BC Liberal Leader Kevin Falcon says he supports supervised drug injection sites, but when member of the legislature Teresa Wat spoke to the audience of a Mandarin news show last week, she had a special message.
Wat, speaking on Phoenix TV’s Each day Topic Show, said “we’re very against so-called protected injection sites,” remarks she later said “by chance misrepresented” her party’s position.
The Liberal MLA representing Richmond Centre is the most recent politician to be accused of straying from an official line or tailoring a message to non-English-speaking audiences.
“There’s something very powerful in regards to the situational context for delivering a message,” said David Black, a political communication associate professor at Royal Roads University.
“In the event you are speaking a couple of policy that you just might think is perhaps difficult for a given audiences to receive, you will adjust, you will modify, you would possibly even change that message since it’s almost more essential that the message be received well than or not it’s entirely accurate.”
Victor Ho, the previous editor-in-chief on the Vancouver edition of Chinese-language Sing Tao Each day newspaper, said Wat’s remarks represent one in every of the largest gaffes he can remember involving mixed messages to different communities.
He said Phoenix TV’s viewership skews heavily toward individuals with mainland Chinese origins, and it was possible for politicians to forget their broader constituency in discussions with specific groups.
However the onus remained on a politician to be accountable to all constituents for his or her positions, he said.
“You must have a standardized opinion, regardless of if it’s for the Chinese community or the mainstream society here in Canada,” Ho said. He added that “otherwise, you may’t take accountability of all of your stakeholders.”
In Wat’s case, she said in a video sent by the BC Liberal caucus on Wednesday that she “used the unsuitable selection of words” to explain the party’s position on injection sites within the Phoenix interview, posted online on Feb. 9.

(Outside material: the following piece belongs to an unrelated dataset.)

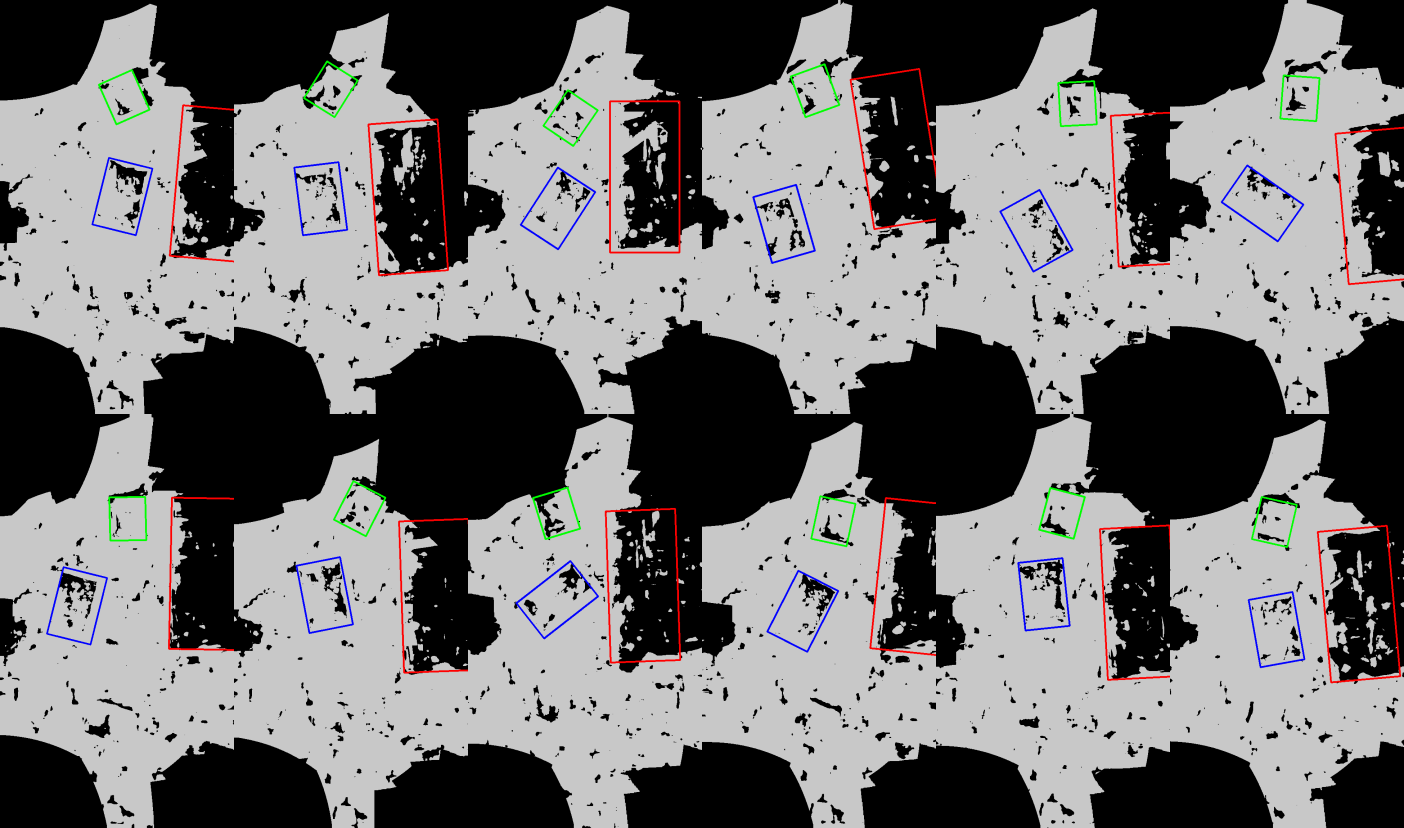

There have been other cases of Canadian politicians accused of tailored messaging to non-English-speaking audiences, in situations which have cost some more dearly.
In 2019, then-Canadian ambassador to China John McCallum told Chinese-language journalists that Huawei Technologies executive Meng Wanzhou had “strong arguments” against her extradition to the USA, where she was wanted on fraud charges.
Prime Minister Justin Trudeau initially resisted calls to fireside McCallum but then dismissed the ambassador when he made more remarks about Meng’s case a number of days later.
Within the 2019 Burnaby South byelection won by federal NDP Leader Jagmeet Singh, federal Liberal candidate Karen Wang sent messages on Chinese-language social media platform WeChat that said she was the one Chinese candidate, while Singh was “of Indian descent.”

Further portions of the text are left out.